'Enough is Enough': Sinkhole still causing headaches in The Villages

Road still closed, houses still condemned, neighbors going to County Commission

THE VILLAGES, Fla. – Neighbors living around the sinkhole that opened up last year on McLawren Terrace in The Villages will tell Marion County Commissioners Tuesday morning "enough is enough."

Barbara Gaines lives on McAlpin Street, one block from the sinkhole.

Every time it rains, her street is flooded by a gasoline-powered pump installed to move stormwater from the drain blocked by the sinkhole to one that flows freely.

 "The problem is this has gone on since February of 2018," Gaines said.

Neighbors said every time it rains, county workers fire up the pump. Pictures from Monday morning during the height of the rain storm show several inches of standing water on the street.

Tom and Joyce Flavell said they've seen fish swimming on their street in front of their house.

"They had fish out here," Tom Flavell said. "Every time it rains, somebody comes out and turns that pump on to get the water off the street because everything is going down into this drain, so they can pump it to the other drain."

Gaines is worried the regularly pumped stormwater will erode the only remaining access into the neighborhood.

"It's an eyesore, yes, but our main concern is the safety issue because the longer that water is being routed to this street, to more it's overtaxing that," Gaines said. "If that collapses, 75 homes are down here without any egress.
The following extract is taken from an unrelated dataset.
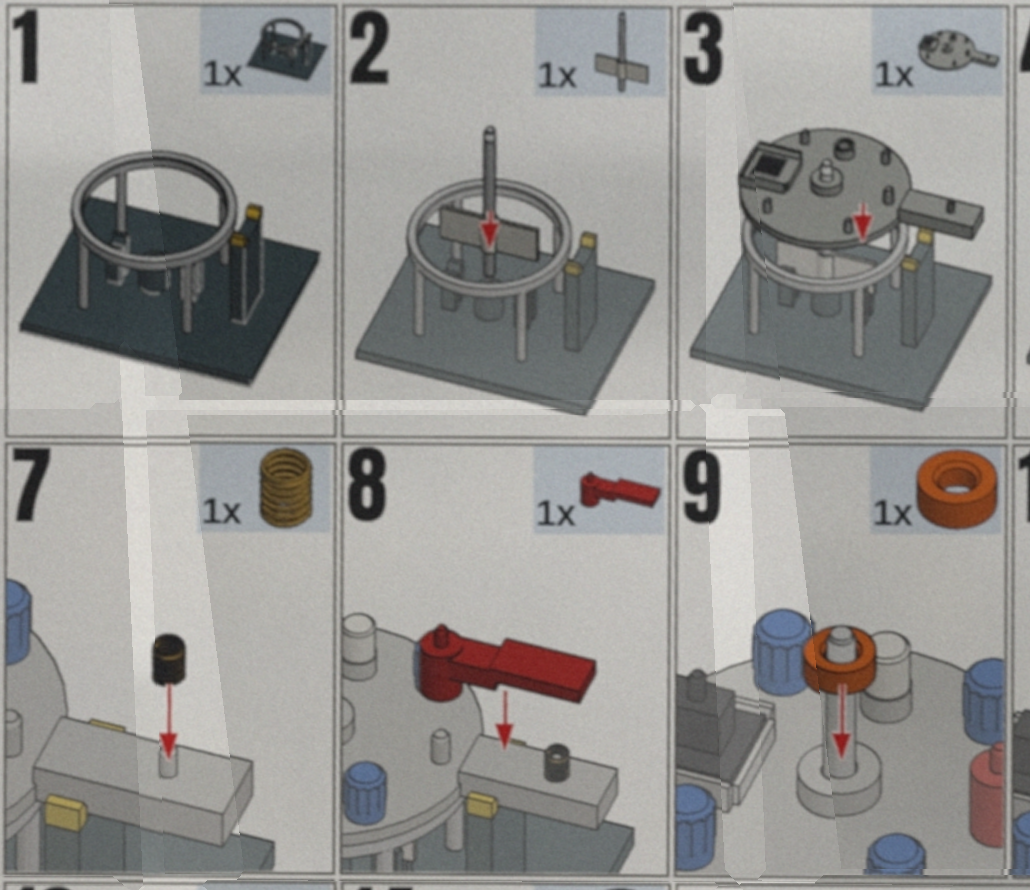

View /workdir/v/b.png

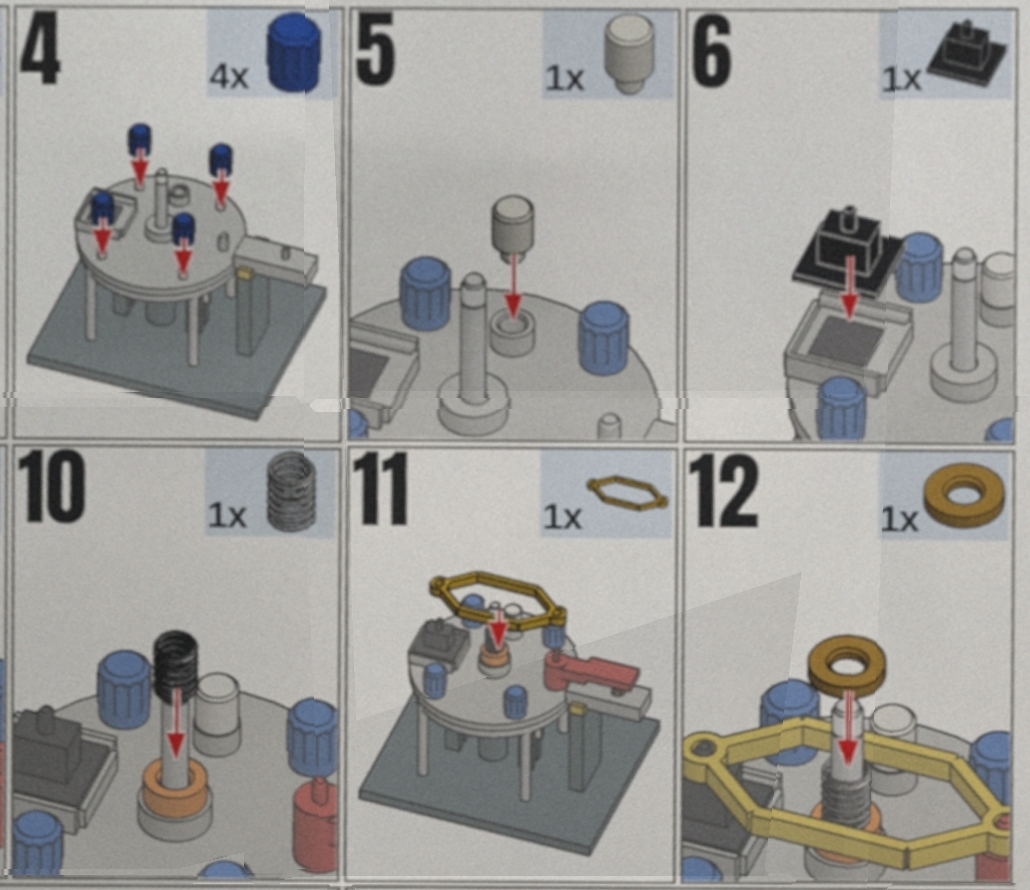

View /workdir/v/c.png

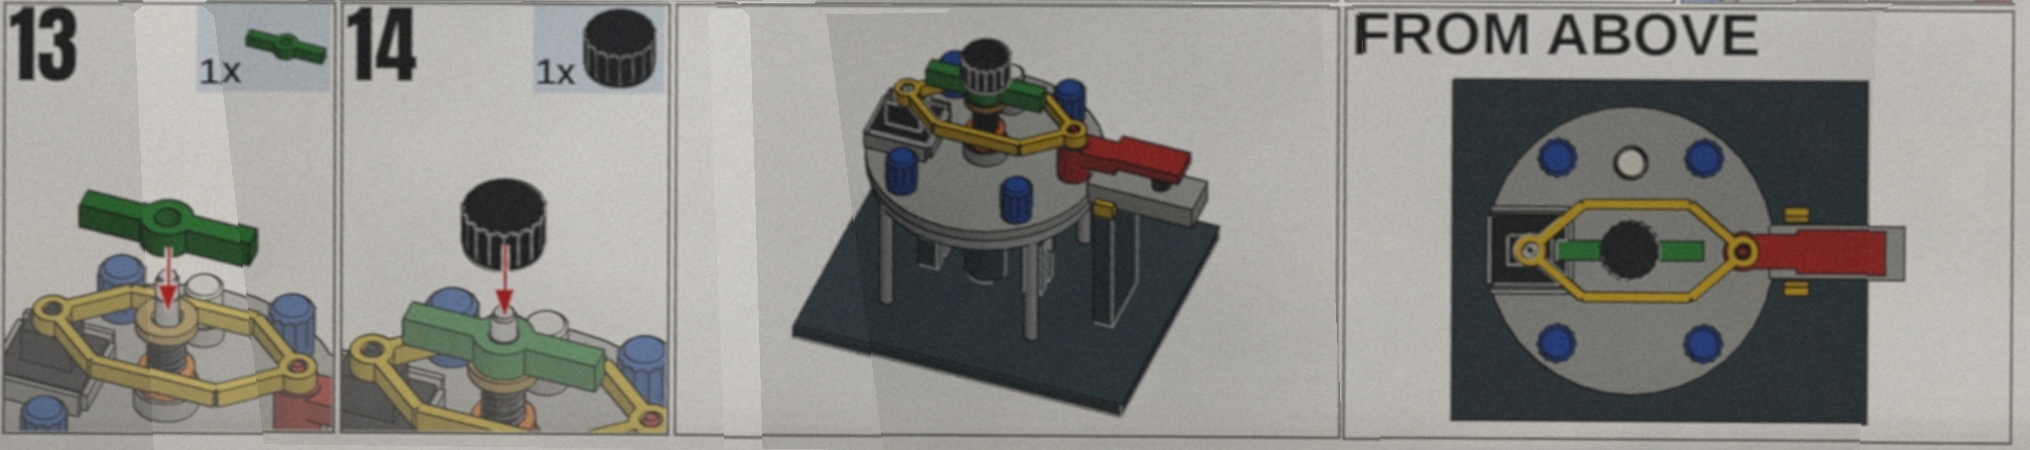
We're stuck."

Neighbors said property values have dropped and some owners have had difficulty selling.

"We hadn't planned on selling the house but we'd like it to be our decision but probably couldn't sell it now," Joyce Flavell said.

At the corner of McAlpin Street and McLawren Terrace, the road is still blocked.
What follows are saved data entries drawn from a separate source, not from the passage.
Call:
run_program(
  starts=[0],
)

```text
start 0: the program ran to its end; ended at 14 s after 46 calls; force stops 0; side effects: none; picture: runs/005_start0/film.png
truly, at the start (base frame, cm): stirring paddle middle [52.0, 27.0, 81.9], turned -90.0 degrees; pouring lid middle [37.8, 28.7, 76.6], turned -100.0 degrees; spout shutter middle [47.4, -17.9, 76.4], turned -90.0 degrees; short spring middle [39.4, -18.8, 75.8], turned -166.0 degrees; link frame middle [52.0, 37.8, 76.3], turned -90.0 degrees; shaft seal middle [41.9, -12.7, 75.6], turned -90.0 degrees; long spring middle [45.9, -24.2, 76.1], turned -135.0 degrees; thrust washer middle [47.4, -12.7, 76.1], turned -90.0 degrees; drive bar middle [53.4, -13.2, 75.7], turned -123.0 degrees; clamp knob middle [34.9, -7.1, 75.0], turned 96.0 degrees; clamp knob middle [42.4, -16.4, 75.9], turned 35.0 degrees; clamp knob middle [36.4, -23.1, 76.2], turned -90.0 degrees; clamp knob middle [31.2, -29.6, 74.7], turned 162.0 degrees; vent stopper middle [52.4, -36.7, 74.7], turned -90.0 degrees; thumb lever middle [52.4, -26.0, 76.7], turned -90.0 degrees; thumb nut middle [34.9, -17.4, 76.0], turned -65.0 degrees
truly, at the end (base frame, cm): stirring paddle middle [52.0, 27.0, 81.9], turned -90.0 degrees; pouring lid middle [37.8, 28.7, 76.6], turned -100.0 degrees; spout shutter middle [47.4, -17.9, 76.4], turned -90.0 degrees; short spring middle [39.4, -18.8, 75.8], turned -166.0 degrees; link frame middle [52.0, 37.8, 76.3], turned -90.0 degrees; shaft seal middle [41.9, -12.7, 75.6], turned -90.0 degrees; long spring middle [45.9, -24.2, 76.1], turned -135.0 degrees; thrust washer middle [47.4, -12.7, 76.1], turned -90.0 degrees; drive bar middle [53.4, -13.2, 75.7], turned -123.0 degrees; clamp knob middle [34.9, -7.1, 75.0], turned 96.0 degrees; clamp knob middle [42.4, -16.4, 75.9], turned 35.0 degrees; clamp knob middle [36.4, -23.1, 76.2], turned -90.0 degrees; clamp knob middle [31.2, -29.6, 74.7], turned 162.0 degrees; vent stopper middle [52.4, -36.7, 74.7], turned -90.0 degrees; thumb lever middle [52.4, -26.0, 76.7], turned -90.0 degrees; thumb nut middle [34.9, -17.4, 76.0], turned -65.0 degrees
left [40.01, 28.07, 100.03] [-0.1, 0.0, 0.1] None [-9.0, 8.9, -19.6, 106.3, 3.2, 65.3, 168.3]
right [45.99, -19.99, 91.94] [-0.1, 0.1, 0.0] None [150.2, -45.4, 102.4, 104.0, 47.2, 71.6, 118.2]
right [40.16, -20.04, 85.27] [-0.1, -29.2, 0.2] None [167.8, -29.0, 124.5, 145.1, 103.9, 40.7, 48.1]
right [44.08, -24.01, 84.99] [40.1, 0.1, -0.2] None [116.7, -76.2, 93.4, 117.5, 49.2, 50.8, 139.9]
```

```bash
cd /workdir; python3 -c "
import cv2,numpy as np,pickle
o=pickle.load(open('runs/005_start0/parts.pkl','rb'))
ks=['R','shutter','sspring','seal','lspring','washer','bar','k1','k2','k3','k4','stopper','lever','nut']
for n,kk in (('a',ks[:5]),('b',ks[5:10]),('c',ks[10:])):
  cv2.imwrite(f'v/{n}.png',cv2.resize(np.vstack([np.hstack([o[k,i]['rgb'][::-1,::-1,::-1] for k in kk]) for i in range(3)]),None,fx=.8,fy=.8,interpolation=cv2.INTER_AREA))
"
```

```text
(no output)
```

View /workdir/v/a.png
Sand fills in much of the hole that opened up in the asphalt.

The two homes evacuated in February 2018 when the first hole opened up still sit vacant with cracks cutting through the stucco-coated concrete block.
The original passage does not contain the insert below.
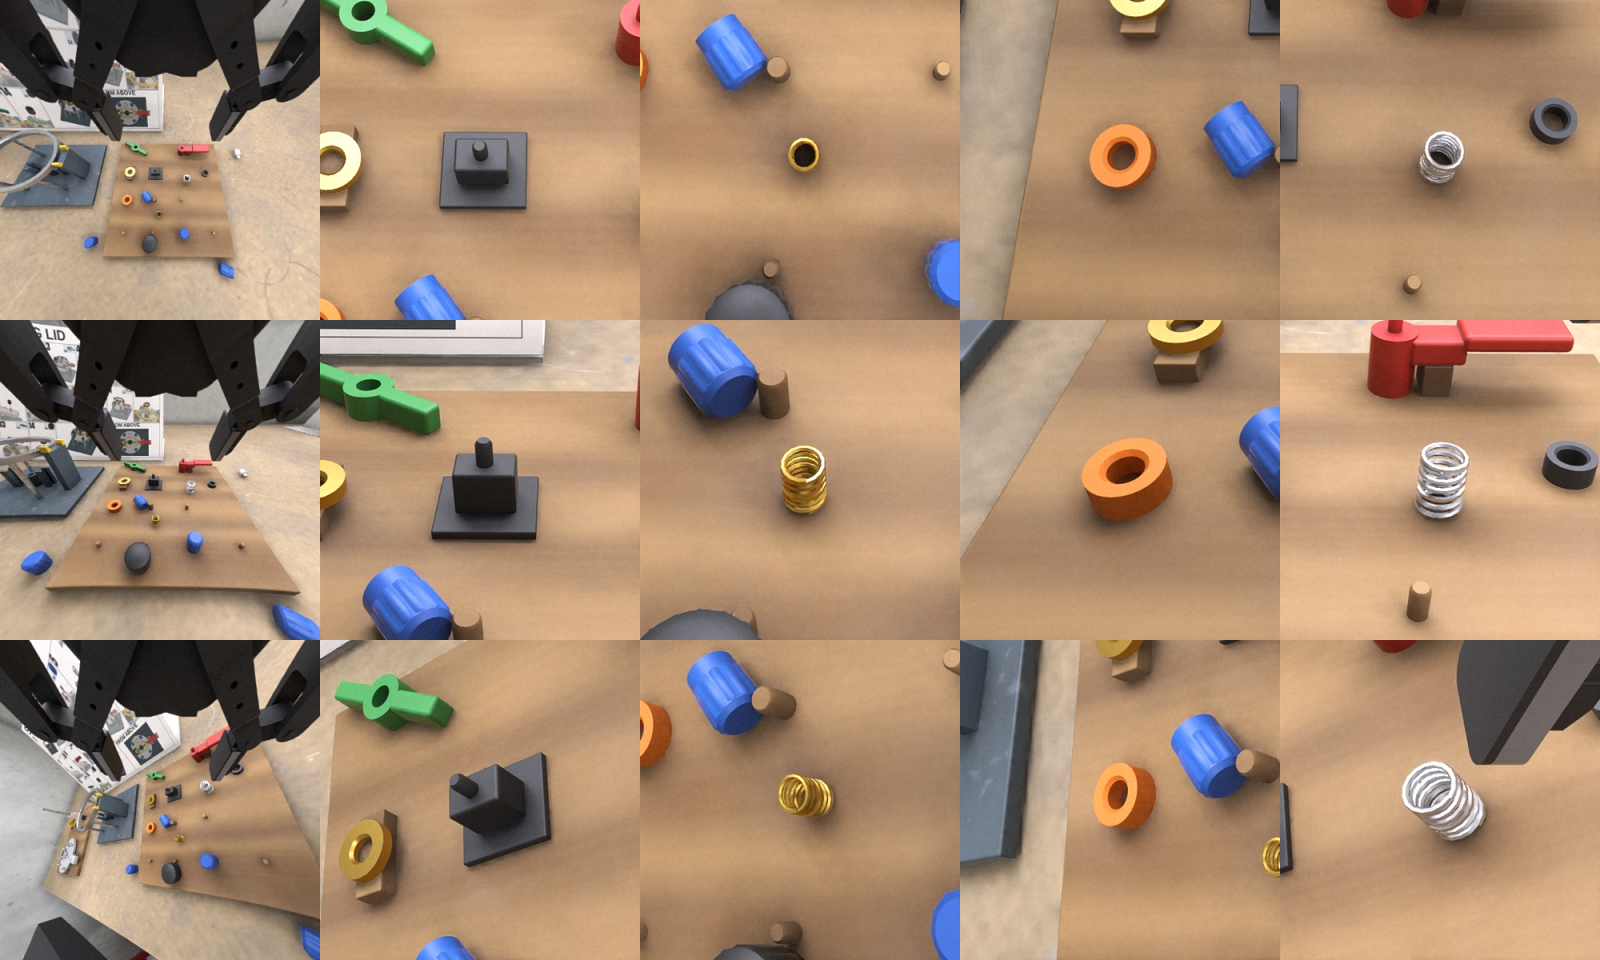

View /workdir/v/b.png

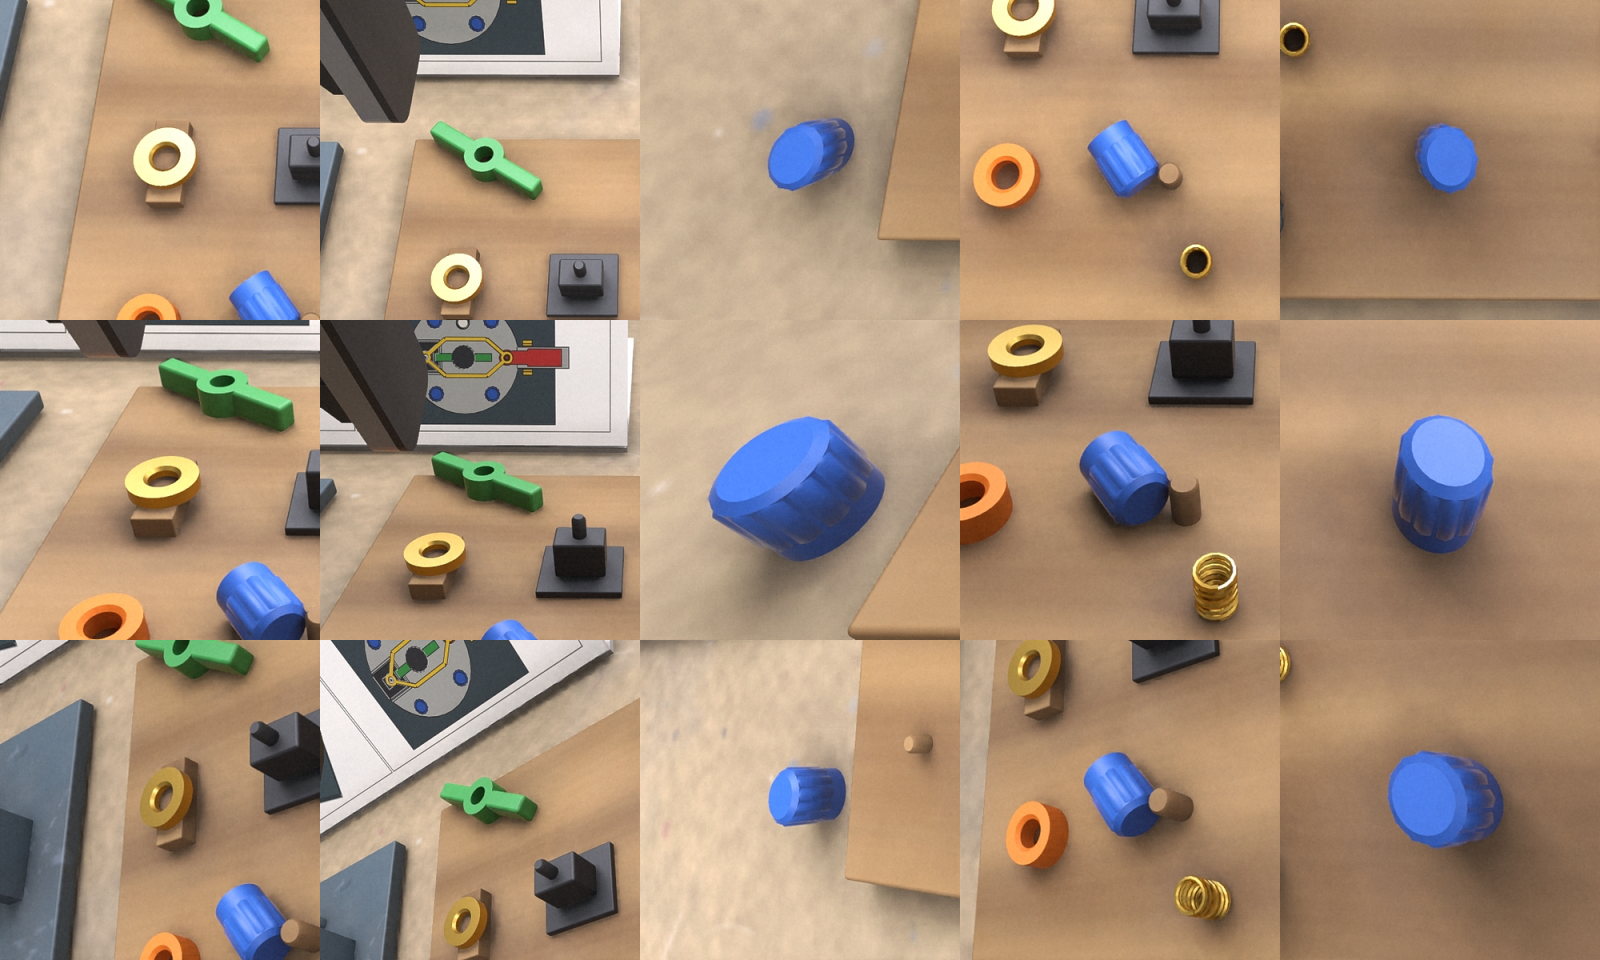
"When it rains real hard, I look out there and it looks like a river and it's starting to come up closer and closer and I'm worried about the hurricanes," Joyce Flavell said. "Fourteen months. That's a very long time and we're getting discouraged."

Gaines said a Marion County Government employee called her Monday morning and said the holding company that bought the condemned houses has stabilized the ground beneath one but not the other. The company's permit to finish the work expires at the end of July.

"Tomorrow we're going to say please don't give them extensions and show them pictures to give them a visual of what it's really like out here," Gaines said.

Gaines said the county will not fix the road until the homes are stabilized.

The Marion County Commission meeting begins at 9 a.m. Tuesday. Gaines expects the opportunity to begin speaking to the commission around 10 a.m.

Commissioners will not vote but only take public comment on Tuesday.